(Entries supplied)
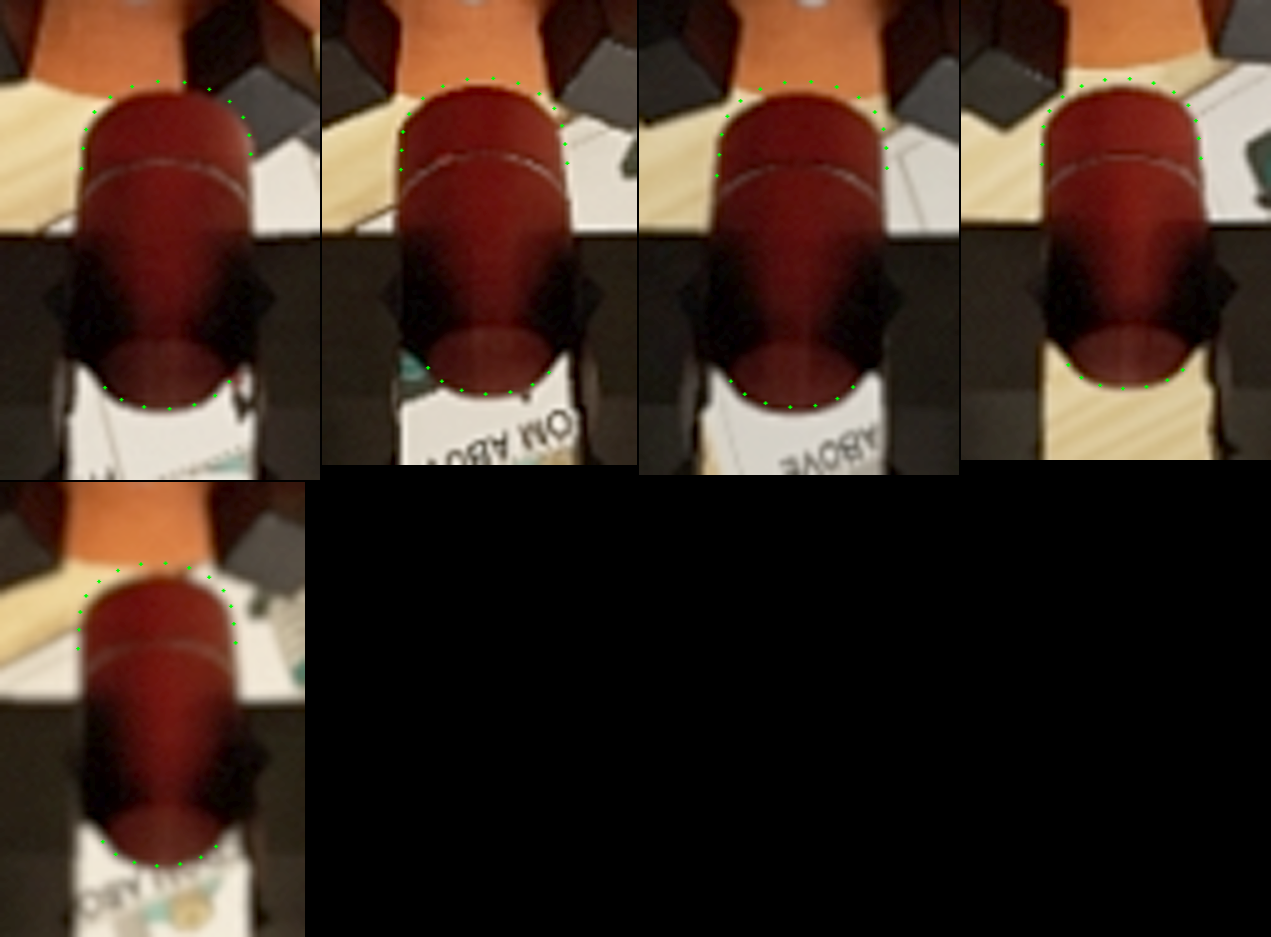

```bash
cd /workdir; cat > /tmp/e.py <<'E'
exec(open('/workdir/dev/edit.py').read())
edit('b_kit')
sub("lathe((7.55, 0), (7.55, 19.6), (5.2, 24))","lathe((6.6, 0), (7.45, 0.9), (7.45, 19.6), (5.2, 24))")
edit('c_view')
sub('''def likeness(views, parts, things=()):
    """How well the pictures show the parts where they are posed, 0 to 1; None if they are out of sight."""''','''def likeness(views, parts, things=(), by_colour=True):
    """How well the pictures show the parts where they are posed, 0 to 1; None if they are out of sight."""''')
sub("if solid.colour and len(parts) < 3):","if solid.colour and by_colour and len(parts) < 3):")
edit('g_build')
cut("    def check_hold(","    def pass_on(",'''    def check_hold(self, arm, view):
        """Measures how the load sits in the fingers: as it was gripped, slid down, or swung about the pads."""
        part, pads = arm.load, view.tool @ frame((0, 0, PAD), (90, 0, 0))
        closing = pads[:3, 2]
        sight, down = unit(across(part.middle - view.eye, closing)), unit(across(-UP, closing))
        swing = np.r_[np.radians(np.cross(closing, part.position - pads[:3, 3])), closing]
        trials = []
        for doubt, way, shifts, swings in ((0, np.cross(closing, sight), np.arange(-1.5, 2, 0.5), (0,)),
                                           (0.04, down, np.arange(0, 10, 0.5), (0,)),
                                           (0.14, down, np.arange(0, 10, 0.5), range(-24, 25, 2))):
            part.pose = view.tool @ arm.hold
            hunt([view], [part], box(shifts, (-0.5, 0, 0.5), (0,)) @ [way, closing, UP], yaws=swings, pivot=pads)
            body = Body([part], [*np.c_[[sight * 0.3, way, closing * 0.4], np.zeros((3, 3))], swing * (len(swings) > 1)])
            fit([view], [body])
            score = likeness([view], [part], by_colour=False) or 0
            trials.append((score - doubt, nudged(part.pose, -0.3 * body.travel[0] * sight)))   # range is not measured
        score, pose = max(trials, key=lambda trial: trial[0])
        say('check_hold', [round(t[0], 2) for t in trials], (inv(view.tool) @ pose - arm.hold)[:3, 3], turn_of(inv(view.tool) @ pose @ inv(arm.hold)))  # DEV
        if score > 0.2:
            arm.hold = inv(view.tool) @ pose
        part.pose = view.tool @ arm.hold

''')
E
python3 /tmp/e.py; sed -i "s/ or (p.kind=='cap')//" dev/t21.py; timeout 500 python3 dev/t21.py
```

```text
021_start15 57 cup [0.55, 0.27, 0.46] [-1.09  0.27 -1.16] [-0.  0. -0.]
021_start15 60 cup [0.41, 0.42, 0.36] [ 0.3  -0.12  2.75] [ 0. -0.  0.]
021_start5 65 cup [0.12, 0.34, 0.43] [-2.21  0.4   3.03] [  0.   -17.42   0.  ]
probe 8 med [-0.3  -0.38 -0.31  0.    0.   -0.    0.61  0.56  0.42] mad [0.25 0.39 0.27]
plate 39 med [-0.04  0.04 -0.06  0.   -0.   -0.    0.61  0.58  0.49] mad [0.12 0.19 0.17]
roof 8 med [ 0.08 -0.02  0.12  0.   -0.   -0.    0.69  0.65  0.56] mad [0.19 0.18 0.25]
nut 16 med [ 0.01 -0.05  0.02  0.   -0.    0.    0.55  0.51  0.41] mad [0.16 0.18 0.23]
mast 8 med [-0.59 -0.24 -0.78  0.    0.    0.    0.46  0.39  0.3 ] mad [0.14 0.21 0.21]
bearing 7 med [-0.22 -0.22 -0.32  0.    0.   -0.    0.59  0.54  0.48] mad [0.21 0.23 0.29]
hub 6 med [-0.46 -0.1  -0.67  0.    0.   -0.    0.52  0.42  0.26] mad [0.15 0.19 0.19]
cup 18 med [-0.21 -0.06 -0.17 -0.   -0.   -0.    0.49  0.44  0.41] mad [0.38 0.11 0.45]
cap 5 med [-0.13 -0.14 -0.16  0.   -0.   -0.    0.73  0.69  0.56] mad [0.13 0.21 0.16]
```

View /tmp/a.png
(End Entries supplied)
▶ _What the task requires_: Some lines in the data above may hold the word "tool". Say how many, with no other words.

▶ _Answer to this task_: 5